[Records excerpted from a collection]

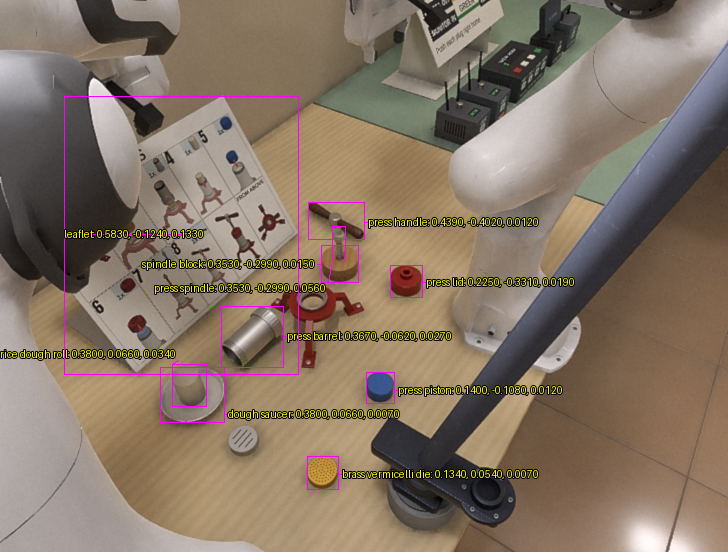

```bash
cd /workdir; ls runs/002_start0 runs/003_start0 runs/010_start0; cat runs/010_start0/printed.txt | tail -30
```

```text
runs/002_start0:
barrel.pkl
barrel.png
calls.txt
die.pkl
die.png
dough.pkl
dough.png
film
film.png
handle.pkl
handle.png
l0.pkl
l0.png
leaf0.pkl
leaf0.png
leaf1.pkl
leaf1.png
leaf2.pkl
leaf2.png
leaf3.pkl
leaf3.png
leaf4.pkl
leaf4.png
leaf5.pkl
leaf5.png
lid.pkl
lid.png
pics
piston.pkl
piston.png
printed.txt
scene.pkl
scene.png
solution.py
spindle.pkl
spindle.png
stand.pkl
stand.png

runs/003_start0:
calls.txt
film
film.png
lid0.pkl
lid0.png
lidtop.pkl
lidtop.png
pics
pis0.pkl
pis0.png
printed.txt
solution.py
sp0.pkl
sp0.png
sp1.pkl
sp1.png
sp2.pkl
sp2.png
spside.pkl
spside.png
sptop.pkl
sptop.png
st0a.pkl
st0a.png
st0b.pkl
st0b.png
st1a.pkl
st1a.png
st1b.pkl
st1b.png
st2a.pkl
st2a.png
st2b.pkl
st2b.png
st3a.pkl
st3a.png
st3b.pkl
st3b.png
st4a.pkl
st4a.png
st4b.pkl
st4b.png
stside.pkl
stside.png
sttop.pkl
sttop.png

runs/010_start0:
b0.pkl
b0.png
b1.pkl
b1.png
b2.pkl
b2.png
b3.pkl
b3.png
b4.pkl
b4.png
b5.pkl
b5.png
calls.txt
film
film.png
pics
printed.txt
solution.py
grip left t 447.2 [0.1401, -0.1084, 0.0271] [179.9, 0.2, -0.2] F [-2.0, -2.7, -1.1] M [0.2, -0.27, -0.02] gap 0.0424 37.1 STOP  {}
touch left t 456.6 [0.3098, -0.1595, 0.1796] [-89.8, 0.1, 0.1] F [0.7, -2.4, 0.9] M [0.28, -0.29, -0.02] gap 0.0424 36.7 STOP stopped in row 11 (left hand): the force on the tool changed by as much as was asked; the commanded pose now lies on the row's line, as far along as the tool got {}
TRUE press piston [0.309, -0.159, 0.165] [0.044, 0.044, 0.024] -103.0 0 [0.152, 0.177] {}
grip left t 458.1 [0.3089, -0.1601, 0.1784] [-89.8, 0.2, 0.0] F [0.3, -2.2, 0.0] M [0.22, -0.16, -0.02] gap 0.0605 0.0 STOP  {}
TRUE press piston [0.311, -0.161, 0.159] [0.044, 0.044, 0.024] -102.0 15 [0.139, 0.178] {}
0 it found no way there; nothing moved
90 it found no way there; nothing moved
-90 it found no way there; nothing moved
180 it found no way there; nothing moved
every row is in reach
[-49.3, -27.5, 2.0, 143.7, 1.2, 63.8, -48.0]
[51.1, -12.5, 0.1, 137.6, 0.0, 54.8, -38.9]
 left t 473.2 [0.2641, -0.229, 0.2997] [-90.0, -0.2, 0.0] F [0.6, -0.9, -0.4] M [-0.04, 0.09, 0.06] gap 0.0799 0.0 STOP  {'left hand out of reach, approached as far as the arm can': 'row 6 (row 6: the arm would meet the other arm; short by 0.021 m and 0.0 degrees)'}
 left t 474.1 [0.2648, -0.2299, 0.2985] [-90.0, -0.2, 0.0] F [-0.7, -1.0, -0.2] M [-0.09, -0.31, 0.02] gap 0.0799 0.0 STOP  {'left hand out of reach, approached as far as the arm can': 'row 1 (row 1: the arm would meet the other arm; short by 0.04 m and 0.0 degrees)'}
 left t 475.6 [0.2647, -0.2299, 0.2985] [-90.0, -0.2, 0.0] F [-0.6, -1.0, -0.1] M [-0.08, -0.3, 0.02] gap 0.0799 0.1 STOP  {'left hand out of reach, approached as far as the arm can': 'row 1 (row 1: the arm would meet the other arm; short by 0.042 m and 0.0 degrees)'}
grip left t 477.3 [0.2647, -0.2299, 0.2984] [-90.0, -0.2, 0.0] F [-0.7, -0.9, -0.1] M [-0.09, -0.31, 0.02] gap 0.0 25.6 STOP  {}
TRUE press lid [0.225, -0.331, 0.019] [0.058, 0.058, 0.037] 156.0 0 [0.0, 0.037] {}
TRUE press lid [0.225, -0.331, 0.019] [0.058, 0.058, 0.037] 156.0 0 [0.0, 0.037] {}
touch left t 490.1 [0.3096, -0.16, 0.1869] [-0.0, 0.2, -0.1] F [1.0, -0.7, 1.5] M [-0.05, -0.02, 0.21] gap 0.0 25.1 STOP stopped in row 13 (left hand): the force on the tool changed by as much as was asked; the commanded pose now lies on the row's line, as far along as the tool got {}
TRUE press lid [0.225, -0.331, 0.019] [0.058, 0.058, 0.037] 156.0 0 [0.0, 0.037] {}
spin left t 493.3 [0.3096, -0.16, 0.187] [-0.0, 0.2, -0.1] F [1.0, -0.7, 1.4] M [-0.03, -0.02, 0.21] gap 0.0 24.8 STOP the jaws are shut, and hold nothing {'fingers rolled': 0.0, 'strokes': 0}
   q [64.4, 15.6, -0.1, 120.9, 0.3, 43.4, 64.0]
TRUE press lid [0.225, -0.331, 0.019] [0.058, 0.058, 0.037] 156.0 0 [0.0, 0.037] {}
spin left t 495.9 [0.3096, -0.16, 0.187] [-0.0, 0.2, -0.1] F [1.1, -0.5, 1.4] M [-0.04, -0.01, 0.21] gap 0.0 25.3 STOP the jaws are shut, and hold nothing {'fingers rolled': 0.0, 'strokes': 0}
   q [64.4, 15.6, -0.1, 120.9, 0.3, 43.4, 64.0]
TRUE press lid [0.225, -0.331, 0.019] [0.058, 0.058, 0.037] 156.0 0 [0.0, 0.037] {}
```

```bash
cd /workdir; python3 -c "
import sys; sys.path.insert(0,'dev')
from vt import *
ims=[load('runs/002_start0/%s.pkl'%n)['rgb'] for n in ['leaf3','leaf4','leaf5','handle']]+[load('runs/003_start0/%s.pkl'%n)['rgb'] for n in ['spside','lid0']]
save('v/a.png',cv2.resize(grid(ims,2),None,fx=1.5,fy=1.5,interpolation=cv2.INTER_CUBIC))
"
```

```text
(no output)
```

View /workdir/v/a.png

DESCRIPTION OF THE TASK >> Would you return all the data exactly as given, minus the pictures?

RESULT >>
```bash
cd /workdir; ls runs/002_start0 runs/003_start0 runs/010_start0; cat runs/010_start0/printed.txt | tail -30
```

```text
runs/002_start0:
barrel.pkl
barrel.png
calls.txt
die.pkl
die.png
dough.pkl
dough.png
film
film.png
handle.pkl
handle.png
l0.pkl
l0.png
leaf0.pkl
leaf0.png
leaf1.pkl
leaf1.png
leaf2.pkl
leaf2.png
leaf3.pkl
leaf3.png
leaf4.pkl
leaf4.png
leaf5.pkl
leaf5.png
lid.pkl
lid.png
pics
piston.pkl
piston.png
printed.txt
scene.pkl
scene.png
solution.py
spindle.pkl
spindle.png
stand.pkl
stand.png

runs/003_start0:
calls.txt
film
film.png
lid0.pkl
lid0.png
lidtop.pkl
lidtop.png
pics
pis0.pkl
pis0.png
printed.txt
solution.py
sp0.pkl
sp0.png
sp1.pkl
sp1.png
sp2.pkl
sp2.png
spside.pkl
spside.png
sptop.pkl
sptop.png
st0a.pkl
st0a.png
st0b.pkl
st0b.png
st1a.pkl
st1a.png
st1b.pkl
st1b.png
st2a.pkl
st2a.png
st2b.pkl
st2b.png
st3a.pkl
st3a.png
st3b.pkl
st3b.png
st4a.pkl
st4a.png
st4b.pkl
st4b.png
stside.pkl
stside.png
sttop.pkl
sttop.png

runs/010_start0:
b0.pkl
b0.png
b1.pkl
b1.png
b2.pkl
b2.png
b3.pkl
b3.png
b4.pkl
b4.png
b5.pkl
b5.png
calls.txt
film
film.png
pics
printed.txt
solution.py
grip left t 447.2 [0.1401, -0.1084, 0.0271] [179.9, 0.2, -0.2] F [-2.0, -2.7, -1.1] M [0.2, -0.27, -0.02] gap 0.0424 37.1 STOP  {}
touch left t 456.6 [0.3098, -0.1595, 0.1796] [-89.8, 0.1, 0.1] F [0.7, -2.4, 0.9] M [0.28, -0.29, -0.02] gap 0.0424 36.7 STOP stopped in row 11 (left hand): the force on the tool changed by as much as was asked; the commanded pose now lies on the row's line, as far along as the tool got {}
TRUE press piston [0.309, -0.159, 0.165] [0.044, 0.044, 0.024] -103.0 0 [0.152, 0.177] {}
grip left t 458.1 [0.3089, -0.1601, 0.1784] [-89.8, 0.2, 0.0] F [0.3, -2.2, 0.0] M [0.22, -0.16, -0.02] gap 0.0605 0.0 STOP  {}
TRUE press piston [0.311, -0.161, 0.159] [0.044, 0.044, 0.024] -102.0 15 [0.139, 0.178] {}
0 it found no way there; nothing moved
90 it found no way there; nothing moved
-90 it found no way there; nothing moved
180 it found no way there; nothing moved
every row is in reach
[-49.3, -27.5, 2.0, 143.7, 1.2, 63.8, -48.0]
[51.1, -12.5, 0.1, 137.6, 0.0, 54.8, -38.9]
 left t 473.2 [0.2641, -0.229, 0.2997] [-90.0, -0.2, 0.0] F [0.6, -0.9, -0.4] M [-0.04, 0.09, 0.06] gap 0.0799 0.0 STOP  {'left hand out of reach, approached as far as the arm can': 'row 6 (row 6: the arm would meet the other arm; short by 0.021 m and 0.0 degrees)'}
 left t 474.1 [0.2648, -0.2299, 0.2985] [-90.0, -0.2, 0.0] F [-0.7, -1.0, -0.2] M [-0.09, -0.31, 0.02] gap 0.0799 0.0 STOP  {'left hand out of reach, approached as far as the arm can': 'row 1 (row 1: the arm would meet the other arm; short by 0.04 m and 0.0 degrees)'}
 left t 475.6 [0.2647, -0.2299, 0.2985] [-90.0, -0.2, 0.0] F [-0.6, -1.0, -0.1] M [-0.08, -0.3, 0.02] gap 0.0799 0.1 STOP  {'left hand out of reach, approached as far as the arm can': 'row 1 (row 1: the arm would meet the other arm; short by 0.042 m and 0.0 degrees)'}
grip left t 477.3 [0.2647, -0.2299, 0.2984] [-90.0, -0.2, 0.0] F [-0.7, -0.9, -0.1] M [-0.09, -0.31, 0.02] gap 0.0 25.6 STOP  {}
TRUE press lid [0.225, -0.331, 0.019] [0.058, 0.058, 0.037] 156.0 0 [0.0, 0.037] {}
TRUE press lid [0.225, -0.331, 0.019] [0.058, 0.058, 0.037] 156.0 0 [0.0, 0.037] {}
touch left t 490.1 [0.3096, -0.16, 0.1869] [-0.0, 0.2, -0.1] F [1.0, -0.7, 1.5] M [-0.05, -0.02, 0.21] gap 0.0 25.1 STOP stopped in row 13 (left hand): the force on the tool changed by as much as was asked; the commanded pose now lies on the row's line, as far along as the tool got {}
TRUE press lid [0.225, -0.331, 0.019] [0.058, 0.058, 0.037] 156.0 0 [0.0, 0.037] {}
spin left t 493.3 [0.3096, -0.16, 0.187] [-0.0, 0.2, -0.1] F [1.0, -0.7, 1.4] M [-0.03, -0.02, 0.21] gap 0.0 24.8 STOP the jaws are shut, and hold nothing {'fingers rolled': 0.0, 'strokes': 0}
   q [64.4, 15.6, -0.1, 120.9, 0.3, 43.4, 64.0]
TRUE press lid [0.225, -0.331, 0.019] [0.058, 0.058, 0.037] 156.0 0 [0.0, 0.037] {}
spin left t 495.9 [0.3096, -0.16, 0.187] [-0.0, 0.2, -0.1] F [1.1, -0.5, 1.4] M [-0.04, -0.01, 0.21] gap 0.0 25.3 STOP the jaws are shut, and hold nothing {'fingers rolled': 0.0, 'strokes': 0}
   q [64.4, 15.6, -0.1, 120.9, 0.3, 43.4, 64.0]
TRUE press lid [0.225, -0.331, 0.019] [0.058, 0.058, 0.037] 156.0 0 [0.0, 0.037] {}
```

```bash
cd /workdir; python3 -c "
import sys; sys.path.insert(0,'dev')
from vt import *
ims=[load('runs/002_start0/%s.pkl'%n)['rgb'] for n in ['leaf3','leaf4','leaf5','handle']]+[load('runs/003_start0/%s.pkl'%n)['rgb'] for n in ['spside','lid0']]
save('v/a.png',cv2.resize(grid(ims,2),None,fx=1.5,fy=1.5,interpolation=cv2.INTER_CUBIC))
"
```

```text
(no output)
```

View /workdir/v/a.png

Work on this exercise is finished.